The success of this study and its use of the Delphi technique to reach consensus on some of the statements is subject to credibility, reliability, validity and transferability checking [34]. It is acknowledged that the expert panel was heterogeneously split between in- and pre-hospital professionals having different medical training (Physicians and EMS). It was, however, important for the richness of the research to approach both groups.

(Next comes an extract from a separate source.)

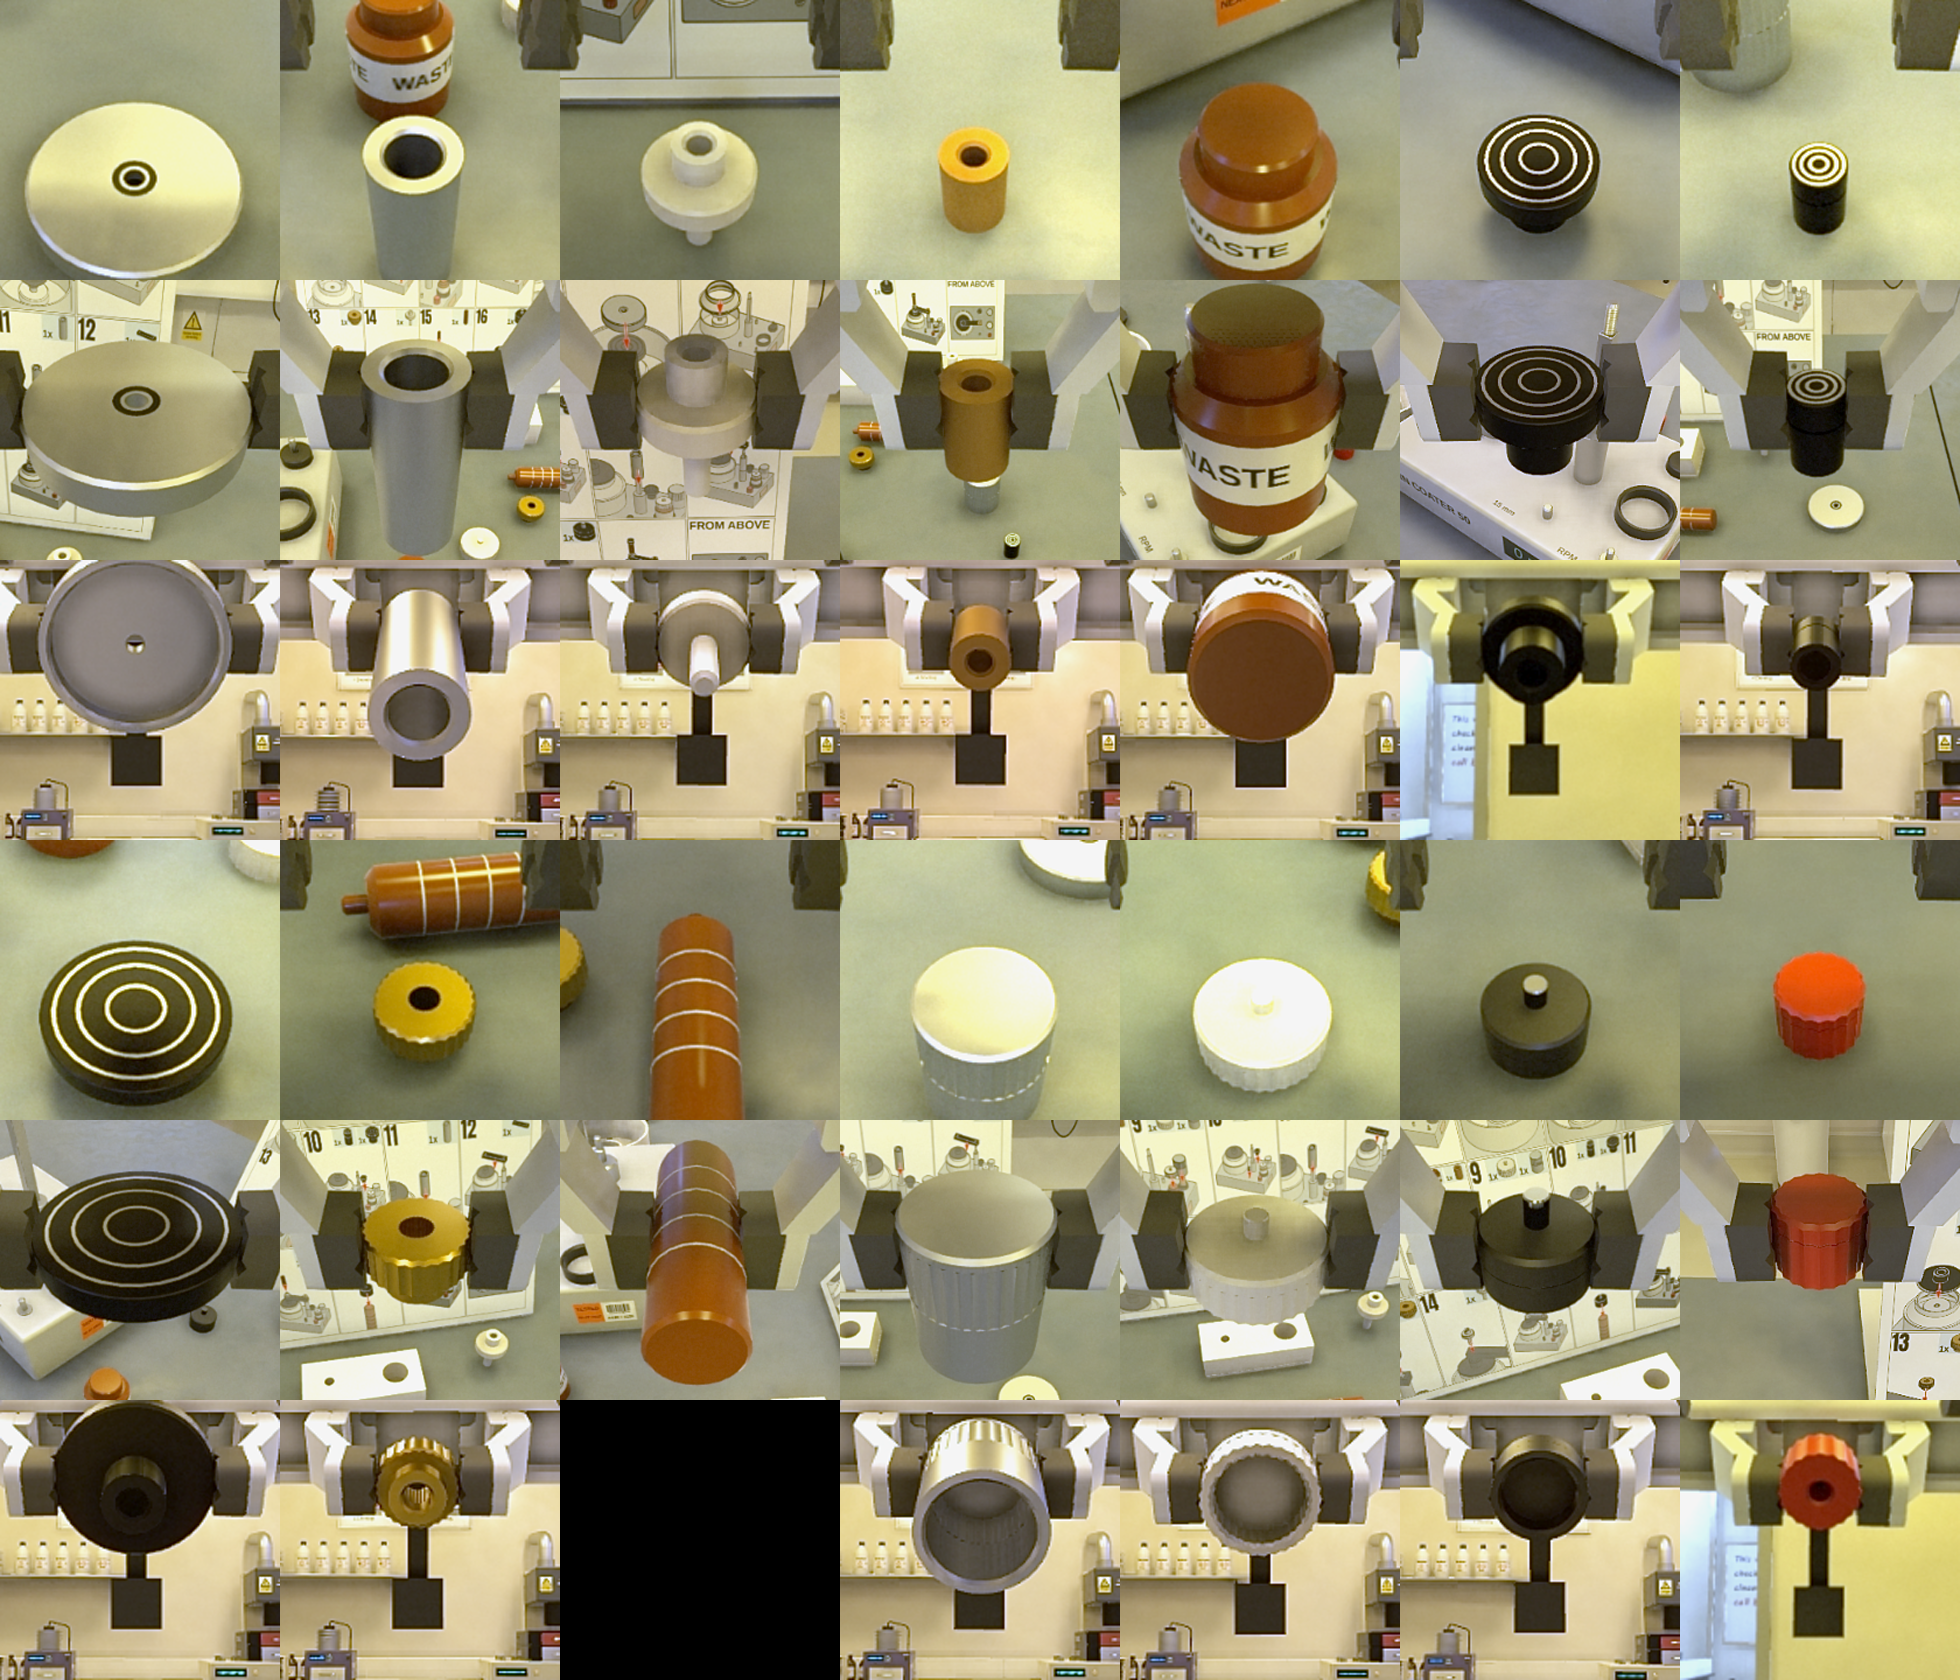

Delphi panel sizes may vary from tens to hundreds and are dependent on participant availability and level of expertise required [24], [35]. It was disheartening that only 22 of the potential 37 interested experts decided to take part, however, the composition of the panel was sufficiently strong to provide induction of the findings to the broader audience. Transposing the findings of this study into clinical practice will need further exploration and clinical trial.

Conclusion

Chest injuries sustained on a regular basis in South Africa have a mortality rate of 1 in 10. These patients are dealt with in the first instance by pre-hospital emergency care providers. Managing a patient with chest injuries is daunting, especially if there is progression to a life-threatening pneumothorax and/or haemothorax pre-hospital. Timely definitive care must be sought emergently in such instances, which is currently only available in-hospital. In cases where access to prompt definitive care is limited, it would be in the patient’s best interest to have, under select conditions, ICD placement available in the pre-hospital setting in South Africa.

Dissemination of results

The results of this study were shared by the distribution of a MSc research report to the University of Cape Town. Further sharing occurred to EMS stakeholders at an Emergency Care Society of South Africa conference during a research presentation.

Author contribution

Authors contributed as follow to the conception or design of the work; or the acquisition, analysis, or interpretation of data for the work; drafting the work or revising it critically for important intellectual content; and final approval of the version to be published: ED 60% and LW 40%. Both authors agreed to be accountable for all aspects of the work in ensuring that questions related to the accuracy or integrity of any part of the work are appropriately investigated and resolved.

Conflicts of interest

Prof Lee Wallis is an editor of the African Journal of Emergency Medicine. Prof Wallis was not involved in the editorial workflow for this manuscript. The African Journal of Emergency Medicine applies a double blinded process for all manuscript peer reviews. The authors declared no further conflict of interest.